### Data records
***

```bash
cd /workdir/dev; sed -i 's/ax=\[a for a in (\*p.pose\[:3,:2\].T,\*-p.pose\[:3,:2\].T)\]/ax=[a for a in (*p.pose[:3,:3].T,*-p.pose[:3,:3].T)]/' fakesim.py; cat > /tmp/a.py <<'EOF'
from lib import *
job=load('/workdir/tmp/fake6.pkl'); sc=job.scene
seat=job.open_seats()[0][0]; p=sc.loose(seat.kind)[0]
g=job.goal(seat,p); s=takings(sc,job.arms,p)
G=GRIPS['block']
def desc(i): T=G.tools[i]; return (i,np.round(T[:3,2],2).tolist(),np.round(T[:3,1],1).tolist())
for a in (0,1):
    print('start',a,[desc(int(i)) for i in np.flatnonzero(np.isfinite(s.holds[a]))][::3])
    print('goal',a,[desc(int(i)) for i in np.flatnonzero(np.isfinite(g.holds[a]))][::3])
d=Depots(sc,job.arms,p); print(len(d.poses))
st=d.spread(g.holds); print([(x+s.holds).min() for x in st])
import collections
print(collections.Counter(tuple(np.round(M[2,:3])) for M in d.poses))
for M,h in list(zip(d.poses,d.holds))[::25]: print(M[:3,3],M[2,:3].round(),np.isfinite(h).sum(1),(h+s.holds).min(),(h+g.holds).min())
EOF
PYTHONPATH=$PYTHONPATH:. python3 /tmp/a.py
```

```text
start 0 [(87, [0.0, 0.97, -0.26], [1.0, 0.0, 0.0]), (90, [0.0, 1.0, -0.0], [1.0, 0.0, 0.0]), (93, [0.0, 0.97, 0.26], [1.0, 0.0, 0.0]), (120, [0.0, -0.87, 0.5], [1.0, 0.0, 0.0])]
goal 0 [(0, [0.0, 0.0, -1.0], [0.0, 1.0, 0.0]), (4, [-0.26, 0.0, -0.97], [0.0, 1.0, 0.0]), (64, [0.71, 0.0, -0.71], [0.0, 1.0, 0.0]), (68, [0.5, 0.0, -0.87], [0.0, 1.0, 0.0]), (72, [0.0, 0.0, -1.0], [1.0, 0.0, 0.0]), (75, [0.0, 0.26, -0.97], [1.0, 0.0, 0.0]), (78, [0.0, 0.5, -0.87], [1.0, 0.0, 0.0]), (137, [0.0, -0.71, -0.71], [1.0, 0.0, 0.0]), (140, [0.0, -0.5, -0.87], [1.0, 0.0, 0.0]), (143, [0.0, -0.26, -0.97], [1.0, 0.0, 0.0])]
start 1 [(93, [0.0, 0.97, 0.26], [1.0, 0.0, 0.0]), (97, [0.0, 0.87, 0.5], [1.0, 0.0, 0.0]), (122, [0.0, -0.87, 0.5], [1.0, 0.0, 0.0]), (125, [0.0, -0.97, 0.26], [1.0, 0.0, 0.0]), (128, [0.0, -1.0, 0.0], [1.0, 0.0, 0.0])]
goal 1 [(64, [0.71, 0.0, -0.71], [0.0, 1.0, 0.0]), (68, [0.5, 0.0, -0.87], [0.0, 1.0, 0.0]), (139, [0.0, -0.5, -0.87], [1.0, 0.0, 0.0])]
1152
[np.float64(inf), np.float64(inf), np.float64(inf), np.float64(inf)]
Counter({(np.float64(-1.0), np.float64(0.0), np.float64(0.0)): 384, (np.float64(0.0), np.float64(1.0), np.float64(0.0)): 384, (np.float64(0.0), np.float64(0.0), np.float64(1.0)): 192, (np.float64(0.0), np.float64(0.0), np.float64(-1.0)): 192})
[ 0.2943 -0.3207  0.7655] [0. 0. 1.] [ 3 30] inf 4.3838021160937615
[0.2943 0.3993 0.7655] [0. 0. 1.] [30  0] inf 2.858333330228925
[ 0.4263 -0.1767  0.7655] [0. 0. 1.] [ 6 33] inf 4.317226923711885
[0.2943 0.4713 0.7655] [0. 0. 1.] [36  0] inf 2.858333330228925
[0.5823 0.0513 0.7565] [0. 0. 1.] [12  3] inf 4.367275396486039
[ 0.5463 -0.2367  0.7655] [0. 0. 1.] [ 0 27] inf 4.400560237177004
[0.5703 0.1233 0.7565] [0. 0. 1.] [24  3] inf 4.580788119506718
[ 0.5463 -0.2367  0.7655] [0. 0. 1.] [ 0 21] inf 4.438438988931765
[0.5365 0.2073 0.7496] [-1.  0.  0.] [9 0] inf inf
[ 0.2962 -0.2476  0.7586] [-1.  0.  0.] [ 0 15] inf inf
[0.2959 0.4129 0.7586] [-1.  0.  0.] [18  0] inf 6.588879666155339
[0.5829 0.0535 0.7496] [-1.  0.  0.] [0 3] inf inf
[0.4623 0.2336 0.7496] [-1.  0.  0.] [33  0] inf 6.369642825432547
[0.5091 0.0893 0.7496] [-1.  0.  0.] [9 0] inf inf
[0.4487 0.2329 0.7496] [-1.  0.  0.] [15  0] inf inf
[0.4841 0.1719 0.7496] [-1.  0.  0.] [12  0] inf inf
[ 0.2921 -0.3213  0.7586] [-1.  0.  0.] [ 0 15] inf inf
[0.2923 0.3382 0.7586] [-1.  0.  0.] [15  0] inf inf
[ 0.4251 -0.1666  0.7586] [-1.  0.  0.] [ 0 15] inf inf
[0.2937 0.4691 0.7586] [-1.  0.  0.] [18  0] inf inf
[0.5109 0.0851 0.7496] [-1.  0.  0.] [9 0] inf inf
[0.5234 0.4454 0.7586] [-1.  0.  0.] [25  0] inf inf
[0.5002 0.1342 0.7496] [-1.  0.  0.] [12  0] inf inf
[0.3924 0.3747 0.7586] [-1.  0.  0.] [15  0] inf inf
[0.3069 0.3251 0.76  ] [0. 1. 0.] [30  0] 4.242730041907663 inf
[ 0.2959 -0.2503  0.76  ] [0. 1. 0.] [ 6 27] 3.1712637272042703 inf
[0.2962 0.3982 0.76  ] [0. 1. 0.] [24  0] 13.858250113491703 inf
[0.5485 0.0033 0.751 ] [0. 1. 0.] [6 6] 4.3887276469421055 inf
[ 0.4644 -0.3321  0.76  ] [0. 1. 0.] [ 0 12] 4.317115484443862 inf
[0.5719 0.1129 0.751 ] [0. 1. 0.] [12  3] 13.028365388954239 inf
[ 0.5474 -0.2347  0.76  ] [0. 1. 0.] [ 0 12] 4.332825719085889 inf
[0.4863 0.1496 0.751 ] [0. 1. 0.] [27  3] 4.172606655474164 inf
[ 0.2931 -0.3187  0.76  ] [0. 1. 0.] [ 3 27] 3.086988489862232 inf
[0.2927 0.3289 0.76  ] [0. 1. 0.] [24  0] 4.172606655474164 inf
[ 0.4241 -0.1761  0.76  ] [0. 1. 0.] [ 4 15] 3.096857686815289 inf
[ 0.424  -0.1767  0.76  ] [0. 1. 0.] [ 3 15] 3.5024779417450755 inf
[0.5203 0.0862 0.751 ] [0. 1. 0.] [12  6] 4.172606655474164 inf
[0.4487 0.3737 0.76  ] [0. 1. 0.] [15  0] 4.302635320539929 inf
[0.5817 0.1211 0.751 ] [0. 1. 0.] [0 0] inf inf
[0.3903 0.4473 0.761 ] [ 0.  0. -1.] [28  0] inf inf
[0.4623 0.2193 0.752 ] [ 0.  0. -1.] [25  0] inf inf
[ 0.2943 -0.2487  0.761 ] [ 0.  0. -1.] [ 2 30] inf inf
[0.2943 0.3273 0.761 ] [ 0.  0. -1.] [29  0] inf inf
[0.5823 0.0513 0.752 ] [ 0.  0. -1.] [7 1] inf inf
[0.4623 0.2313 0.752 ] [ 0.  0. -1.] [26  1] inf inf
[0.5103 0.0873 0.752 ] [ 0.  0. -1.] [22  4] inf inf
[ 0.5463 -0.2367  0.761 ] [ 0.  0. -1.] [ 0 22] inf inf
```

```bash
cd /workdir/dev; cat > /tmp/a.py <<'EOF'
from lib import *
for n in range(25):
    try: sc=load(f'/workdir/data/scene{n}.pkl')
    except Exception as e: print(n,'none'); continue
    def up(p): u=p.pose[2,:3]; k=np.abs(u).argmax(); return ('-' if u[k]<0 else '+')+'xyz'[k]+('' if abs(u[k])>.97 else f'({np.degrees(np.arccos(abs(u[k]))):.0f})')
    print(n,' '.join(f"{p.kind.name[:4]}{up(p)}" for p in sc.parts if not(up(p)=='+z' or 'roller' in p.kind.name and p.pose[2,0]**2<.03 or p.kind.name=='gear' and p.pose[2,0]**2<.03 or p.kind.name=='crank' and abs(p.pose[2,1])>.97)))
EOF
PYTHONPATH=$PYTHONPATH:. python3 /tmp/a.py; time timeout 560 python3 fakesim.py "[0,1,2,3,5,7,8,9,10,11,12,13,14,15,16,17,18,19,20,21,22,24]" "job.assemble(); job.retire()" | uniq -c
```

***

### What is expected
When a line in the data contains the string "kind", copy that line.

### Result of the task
seat=job.open_seats()[0][0]; p=sc.loose(seat.kind)[0]
    print(n,' '.join(f"{p.kind.name[:4]}{up(p)}" for p in sc.parts if not(up(p)=='+z' or 'roller' in p.kind.name and p.pose[2,0]**2<.03 or p.kind.name=='gear' and p.pose[2,0]**2<.03 or p.kind.name=='crank' and abs(p.pose[2,1])>.97)))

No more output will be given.